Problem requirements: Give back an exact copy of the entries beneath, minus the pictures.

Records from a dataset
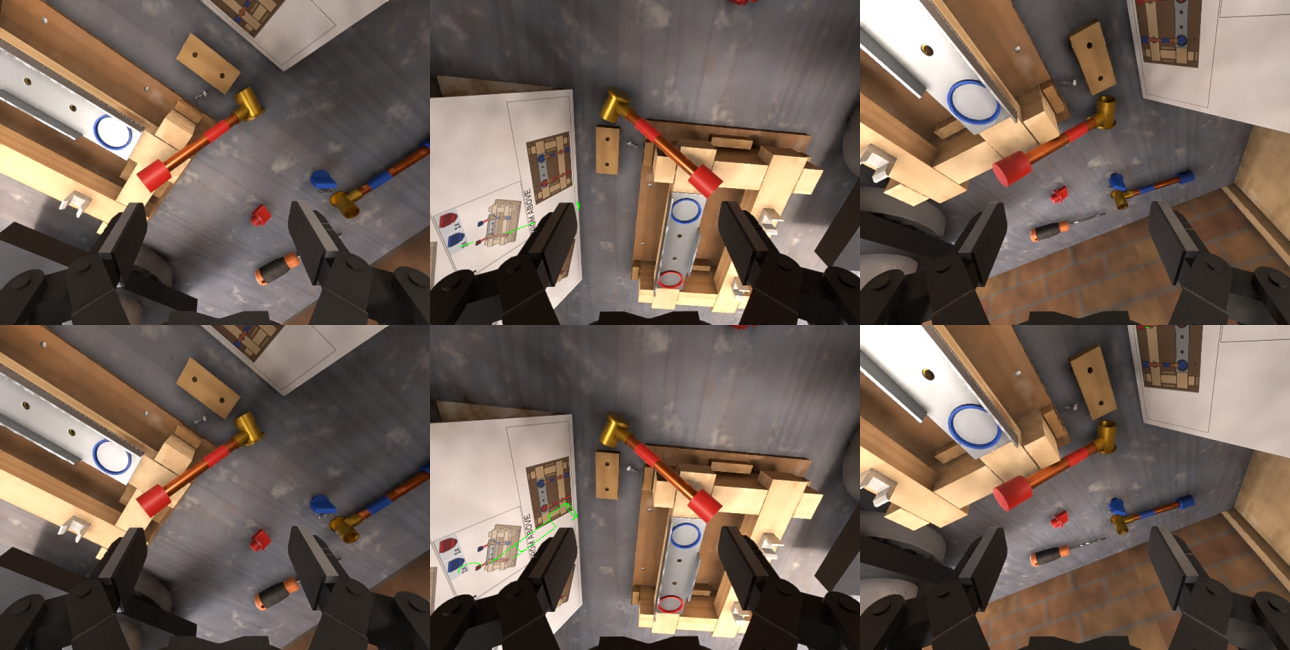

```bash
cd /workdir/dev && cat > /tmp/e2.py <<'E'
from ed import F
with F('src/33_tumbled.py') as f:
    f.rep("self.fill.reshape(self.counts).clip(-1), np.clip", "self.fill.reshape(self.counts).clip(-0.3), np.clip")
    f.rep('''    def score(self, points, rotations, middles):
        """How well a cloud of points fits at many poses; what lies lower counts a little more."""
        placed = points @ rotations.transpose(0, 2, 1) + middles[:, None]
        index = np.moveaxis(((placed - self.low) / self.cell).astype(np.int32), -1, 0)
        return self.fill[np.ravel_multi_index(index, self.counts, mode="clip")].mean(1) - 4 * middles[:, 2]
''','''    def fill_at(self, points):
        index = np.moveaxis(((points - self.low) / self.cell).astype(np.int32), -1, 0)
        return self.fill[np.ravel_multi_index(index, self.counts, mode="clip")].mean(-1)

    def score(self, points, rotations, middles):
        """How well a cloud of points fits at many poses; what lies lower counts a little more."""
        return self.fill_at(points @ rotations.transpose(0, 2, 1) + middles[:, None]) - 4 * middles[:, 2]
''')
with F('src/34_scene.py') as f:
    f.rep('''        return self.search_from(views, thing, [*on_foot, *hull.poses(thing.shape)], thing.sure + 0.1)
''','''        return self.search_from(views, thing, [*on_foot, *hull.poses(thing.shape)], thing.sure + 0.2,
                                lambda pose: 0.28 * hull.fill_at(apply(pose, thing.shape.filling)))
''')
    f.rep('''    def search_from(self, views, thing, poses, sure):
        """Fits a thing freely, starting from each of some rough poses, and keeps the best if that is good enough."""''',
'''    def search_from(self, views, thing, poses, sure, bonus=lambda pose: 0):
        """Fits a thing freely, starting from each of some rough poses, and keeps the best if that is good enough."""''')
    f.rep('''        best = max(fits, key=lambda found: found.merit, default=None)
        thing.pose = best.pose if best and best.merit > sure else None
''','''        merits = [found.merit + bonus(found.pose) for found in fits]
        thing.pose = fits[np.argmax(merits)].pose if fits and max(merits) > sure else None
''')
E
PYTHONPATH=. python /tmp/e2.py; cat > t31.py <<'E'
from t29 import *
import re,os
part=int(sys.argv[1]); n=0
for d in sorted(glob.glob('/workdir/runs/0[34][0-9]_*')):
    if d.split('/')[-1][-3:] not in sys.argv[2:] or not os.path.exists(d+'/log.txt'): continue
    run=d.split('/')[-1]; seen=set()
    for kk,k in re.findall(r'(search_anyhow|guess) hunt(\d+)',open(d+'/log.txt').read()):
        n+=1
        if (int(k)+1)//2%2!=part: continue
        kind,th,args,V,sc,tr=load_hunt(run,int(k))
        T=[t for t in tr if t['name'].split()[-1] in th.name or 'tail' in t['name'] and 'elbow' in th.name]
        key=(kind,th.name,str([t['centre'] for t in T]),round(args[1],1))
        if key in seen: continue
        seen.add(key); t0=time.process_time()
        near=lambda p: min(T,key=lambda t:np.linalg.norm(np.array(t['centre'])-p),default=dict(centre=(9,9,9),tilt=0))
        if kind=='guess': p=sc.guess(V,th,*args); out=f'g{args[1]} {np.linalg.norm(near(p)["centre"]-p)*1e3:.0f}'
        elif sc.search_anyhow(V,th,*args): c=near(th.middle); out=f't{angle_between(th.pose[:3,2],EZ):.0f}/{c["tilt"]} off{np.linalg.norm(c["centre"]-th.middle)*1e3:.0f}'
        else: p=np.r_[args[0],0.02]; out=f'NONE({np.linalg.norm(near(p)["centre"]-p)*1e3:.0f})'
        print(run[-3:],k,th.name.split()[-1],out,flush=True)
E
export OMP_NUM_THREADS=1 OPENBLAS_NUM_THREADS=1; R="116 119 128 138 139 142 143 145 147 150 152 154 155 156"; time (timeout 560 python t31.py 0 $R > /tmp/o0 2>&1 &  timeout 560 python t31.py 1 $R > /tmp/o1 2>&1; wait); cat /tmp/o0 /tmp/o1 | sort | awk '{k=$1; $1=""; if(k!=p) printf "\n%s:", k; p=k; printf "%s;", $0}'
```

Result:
```bash
cd /workdir/dev && cat > /tmp/e2.py <<'E'
from ed import F
with F('src/33_tumbled.py') as f:
    f.rep("self.fill.reshape(self.counts).clip(-1), np.clip", "self.fill.reshape(self.counts).clip(-0.3), np.clip")
    f.rep('''    def score(self, points, rotations, middles):
        """How well a cloud of points fits at many poses; what lies lower counts a little more."""
        placed = points @ rotations.transpose(0, 2, 1) + middles[:, None]
        index = np.moveaxis(((placed - self.low) / self.cell).astype(np.int32), -1, 0)
        return self.fill[np.ravel_multi_index(index, self.counts, mode="clip")].mean(1) - 4 * middles[:, 2]
''','''    def fill_at(self, points):
        index = np.moveaxis(((points - self.low) / self.cell).astype(np.int32), -1, 0)
        return self.fill[np.ravel_multi_index(index, self.counts, mode="clip")].mean(-1)

    def score(self, points, rotations, middles):
        """How well a cloud of points fits at many poses; what lies lower counts a little more."""
        return self.fill_at(points @ rotations.transpose(0, 2, 1) + middles[:, None]) - 4 * middles[:, 2]
''')
with F('src/34_scene.py') as f:
    f.rep('''        return self.search_from(views, thing, [*on_foot, *hull.poses(thing.shape)], thing.sure + 0.1)
''','''        return self.search_from(views, thing, [*on_foot, *hull.poses(thing.shape)], thing.sure + 0.2,
                                lambda pose: 0.28 * hull.fill_at(apply(pose, thing.shape.filling)))
''')
    f.rep('''    def search_from(self, views, thing, poses, sure):
        """Fits a thing freely, starting from each of some rough poses, and keeps the best if that is good enough."""''',
'''    def search_from(self, views, thing, poses, sure, bonus=lambda pose: 0):
        """Fits a thing freely, starting from each of some rough poses, and keeps the best if that is good enough."""''')
    f.rep('''        best = max(fits, key=lambda found: found.merit, default=None)
        thing.pose = best.pose if best and best.merit > sure else None
''','''        merits = [found.merit + bonus(found.pose) for found in fits]
        thing.pose = fits[np.argmax(merits)].pose if fits and max(merits) > sure else None
''')
E
PYTHONPATH=. python /tmp/e2.py; cat > t31.py <<'E'
from t29 import *
import re,os
part=int(sys.argv[1]); n=0
for d in sorted(glob.glob('/workdir/runs/0[34][0-9]_*')):
    if d.split('/')[-1][-3:] not in sys.argv[2:] or not os.path.exists(d+'/log.txt'): continue
    run=d.split('/')[-1]; seen=set()
    for kk,k in re.findall(r'(search_anyhow|guess) hunt(\d+)',open(d+'/log.txt').read()):
        n+=1
        if (int(k)+1)//2%2!=part: continue
        kind,th,args,V,sc,tr=load_hunt(run,int(k))
        T=[t for t in tr if t['name'].split()[-1] in th.name or 'tail' in t['name'] and 'elbow' in th.name]
        key=(kind,th.name,str([t['centre'] for t in T]),round(args[1],1))
        if key in seen: continue
        seen.add(key); t0=time.process_time()
        near=lambda p: min(T,key=lambda t:np.linalg.norm(np.array(t['centre'])-p),default=dict(centre=(9,9,9),tilt=0))
        if kind=='guess': p=sc.guess(V,th,*args); out=f'g{args[1]} {np.linalg.norm(near(p)["centre"]-p)*1e3:.0f}'
        elif sc.search_anyhow(V,th,*args): c=near(th.middle); out=f't{angle_between(th.pose[:3,2],EZ):.0f}/{c["tilt"]} off{np.linalg.norm(c["centre"]-th.middle)*1e3:.0f}'
        else: p=np.r_[args[0],0.02]; out=f'NONE({np.linalg.norm(near(p)["centre"]-p)*1e3:.0f})'
        print(run[-3:],k,th.name.split()[-1],out,flush=True)
E
export OMP_NUM_THREADS=1 OPENBLAS_NUM_THREADS=1; R="116 119 128 138 139 142 143 145 147 150 152 154 155 156"; time (timeout 560 python t31.py 0 $R > /tmp/o0 2>&1 &  timeout 560 python t31.py 1 $R > /tmp/o1 2>&1; wait); cat /tmp/o0 /tmp/o1 | sort | awk '{k=$1; $1=""; if(k!=p) printf "\n%s:", k; p=k; printf "%s;", $0}'
```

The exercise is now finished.